Subtle Encouragement Toward Correctness

| 4 Comments

I've been writing the Moose section of the Modern Perl book for the past week. Stevan (and other people) suggested that I explain how to create and use objects in Perl with Moose before explaining the bare-bones blessed reference approach. They were right.

I'm assuming that readers don't necessarily have the theoretical understanding of how objects work and why, of why Liskov substitutability is important, of what allomorphism means, and why polymorphism and encapsulation are much more interesting than inheritance. I don't even assume that readers know any of those words.

Yet I've noticed something far more interesting.

The standard approach to teaching Perl 5 OO (at least, the one approach I've seen that works) builds on the Perl 5 implementation ideas. That is to say, "a class is a package, a method is a subroutine, and an object is a blessed reference". If you know how to work with references in Perl 5, you can use Perl 5 objects.

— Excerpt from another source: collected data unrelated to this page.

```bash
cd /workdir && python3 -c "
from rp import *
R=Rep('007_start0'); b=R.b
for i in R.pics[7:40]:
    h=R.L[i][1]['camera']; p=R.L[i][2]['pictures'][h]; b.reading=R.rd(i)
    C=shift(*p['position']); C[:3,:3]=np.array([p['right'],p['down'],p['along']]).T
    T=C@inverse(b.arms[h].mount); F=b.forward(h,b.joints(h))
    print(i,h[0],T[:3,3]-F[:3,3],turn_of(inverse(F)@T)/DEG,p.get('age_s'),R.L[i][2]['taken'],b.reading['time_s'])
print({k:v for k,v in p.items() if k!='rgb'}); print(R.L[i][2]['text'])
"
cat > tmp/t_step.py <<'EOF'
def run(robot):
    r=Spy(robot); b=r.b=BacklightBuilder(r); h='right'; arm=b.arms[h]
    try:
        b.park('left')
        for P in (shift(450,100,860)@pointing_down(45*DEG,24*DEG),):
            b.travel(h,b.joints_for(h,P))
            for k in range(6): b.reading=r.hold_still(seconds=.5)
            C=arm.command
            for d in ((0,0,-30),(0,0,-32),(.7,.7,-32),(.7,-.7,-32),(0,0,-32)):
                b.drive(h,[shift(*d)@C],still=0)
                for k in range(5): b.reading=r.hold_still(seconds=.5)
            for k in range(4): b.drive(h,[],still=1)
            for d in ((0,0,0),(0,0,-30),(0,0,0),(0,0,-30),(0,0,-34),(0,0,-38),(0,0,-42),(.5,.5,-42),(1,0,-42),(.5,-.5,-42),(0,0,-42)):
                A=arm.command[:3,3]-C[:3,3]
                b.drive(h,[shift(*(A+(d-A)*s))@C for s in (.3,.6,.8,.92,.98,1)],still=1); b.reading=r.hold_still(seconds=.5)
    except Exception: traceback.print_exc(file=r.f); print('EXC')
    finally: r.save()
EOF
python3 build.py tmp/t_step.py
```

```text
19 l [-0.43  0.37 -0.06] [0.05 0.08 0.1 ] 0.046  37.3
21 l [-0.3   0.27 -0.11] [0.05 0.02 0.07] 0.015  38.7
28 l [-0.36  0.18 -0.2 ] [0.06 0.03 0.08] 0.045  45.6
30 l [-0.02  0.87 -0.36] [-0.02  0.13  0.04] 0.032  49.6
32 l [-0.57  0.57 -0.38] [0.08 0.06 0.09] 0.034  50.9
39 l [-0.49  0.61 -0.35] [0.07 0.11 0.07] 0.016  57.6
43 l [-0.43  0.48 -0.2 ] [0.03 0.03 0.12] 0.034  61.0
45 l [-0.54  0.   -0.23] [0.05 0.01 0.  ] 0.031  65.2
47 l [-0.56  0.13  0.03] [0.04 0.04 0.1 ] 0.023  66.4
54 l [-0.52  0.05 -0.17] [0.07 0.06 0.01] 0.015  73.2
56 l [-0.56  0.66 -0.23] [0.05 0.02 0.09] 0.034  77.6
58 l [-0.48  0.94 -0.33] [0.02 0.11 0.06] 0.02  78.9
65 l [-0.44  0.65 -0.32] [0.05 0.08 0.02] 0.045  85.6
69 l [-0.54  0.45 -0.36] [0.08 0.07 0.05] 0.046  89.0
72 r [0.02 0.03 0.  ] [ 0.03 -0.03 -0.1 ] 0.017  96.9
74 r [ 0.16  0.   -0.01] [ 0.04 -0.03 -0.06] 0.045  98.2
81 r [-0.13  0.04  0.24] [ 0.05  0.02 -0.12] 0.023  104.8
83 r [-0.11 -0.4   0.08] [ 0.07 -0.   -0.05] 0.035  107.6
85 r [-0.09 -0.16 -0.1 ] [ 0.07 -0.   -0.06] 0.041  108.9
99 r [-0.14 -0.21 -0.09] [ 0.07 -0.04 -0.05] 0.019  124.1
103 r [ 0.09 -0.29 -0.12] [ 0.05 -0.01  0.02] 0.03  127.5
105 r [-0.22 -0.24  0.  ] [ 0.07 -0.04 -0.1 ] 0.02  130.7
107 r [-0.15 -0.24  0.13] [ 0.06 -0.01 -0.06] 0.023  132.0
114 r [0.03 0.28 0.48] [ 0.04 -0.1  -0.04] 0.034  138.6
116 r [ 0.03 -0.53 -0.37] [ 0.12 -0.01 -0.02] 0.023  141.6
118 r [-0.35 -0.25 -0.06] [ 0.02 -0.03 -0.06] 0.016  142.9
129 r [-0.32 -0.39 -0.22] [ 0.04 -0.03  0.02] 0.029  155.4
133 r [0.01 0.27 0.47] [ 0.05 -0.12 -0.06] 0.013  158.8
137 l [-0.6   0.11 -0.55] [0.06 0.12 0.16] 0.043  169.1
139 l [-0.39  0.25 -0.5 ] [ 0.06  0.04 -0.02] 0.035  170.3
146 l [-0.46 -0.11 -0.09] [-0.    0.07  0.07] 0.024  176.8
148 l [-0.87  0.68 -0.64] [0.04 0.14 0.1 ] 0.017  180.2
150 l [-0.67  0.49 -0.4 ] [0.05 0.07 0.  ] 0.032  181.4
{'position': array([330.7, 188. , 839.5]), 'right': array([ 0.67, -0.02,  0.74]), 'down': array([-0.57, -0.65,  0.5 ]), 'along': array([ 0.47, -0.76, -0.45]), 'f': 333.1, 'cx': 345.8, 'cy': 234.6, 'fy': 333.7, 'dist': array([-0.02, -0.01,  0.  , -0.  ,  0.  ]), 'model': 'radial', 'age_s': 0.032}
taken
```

That's true in the sense that a blessed hash reference is still a hash reference. That's false in the sense that treating an object as a struct with a vtable pointer is a terrible way to write robust OO. (I should know; I've been hip deep in multiple implementations.)

I like a lot of things about Moose, but what I appreciate most from a didactic standpoint is that I can explain object attributes:

{
    package Cat;

    use Moose;

    has 'name',        is => 'ro', isa => 'Str';
    has 'diet',        is => 'rw', isa => 'Str';
    has 'birth_year',  is => 'ro', isa => 'Int',
                       default => (localtime)[5] + 1900;

}

... and it doesn't occur to readers that they can poke into a Cat instance directly (even though they can). Moose encourages people to do the right thing by using accessors and respecting encapsulation and polymorphism and allomorphism and substitution by making something different--encapsulated access to instance data--look different from the well-understood mechanism of its implementation.

Objects may still be blessed hashes, but users treat them differently because they have different expectations.

In writing the examples for this chapter, I changed the implementation of the class to make correctness easier (and to discuss the value of immutable objects). The refactoring was trivial, thanks to Moose features, but the interface of the class could stay the same, thanks to Moose's subtle encouragement to program to an encapsulated interface.

I always enjoy encountering such a serendipity in code, and I made sure to mention it in the book. The Perl world needs more such serendipities.

4 Comments

That's something I love to see. When you have code which makes the right thing easy, it's such a good way to go. In fact, I'd argue that code which sometimes does the wrong thing but overwhelmingly encourages the right thing is better than "correct" code which is hard to use. Time and time again I hear people say "but, but, but X is right!" And it may be the case that X is right, but if X is too hard to achieve, then people will screw up. It's better to succeed at being good than to fail at being perfect. Regrettably, it's a hard-learned lesson for many (I have the scars to prove it as it took me a long time to appreciate it).

Moose++.

Do you feel at all like "correctness" may just be a euphemism for doing what the OO giants (C++, Java, etc.) do by default?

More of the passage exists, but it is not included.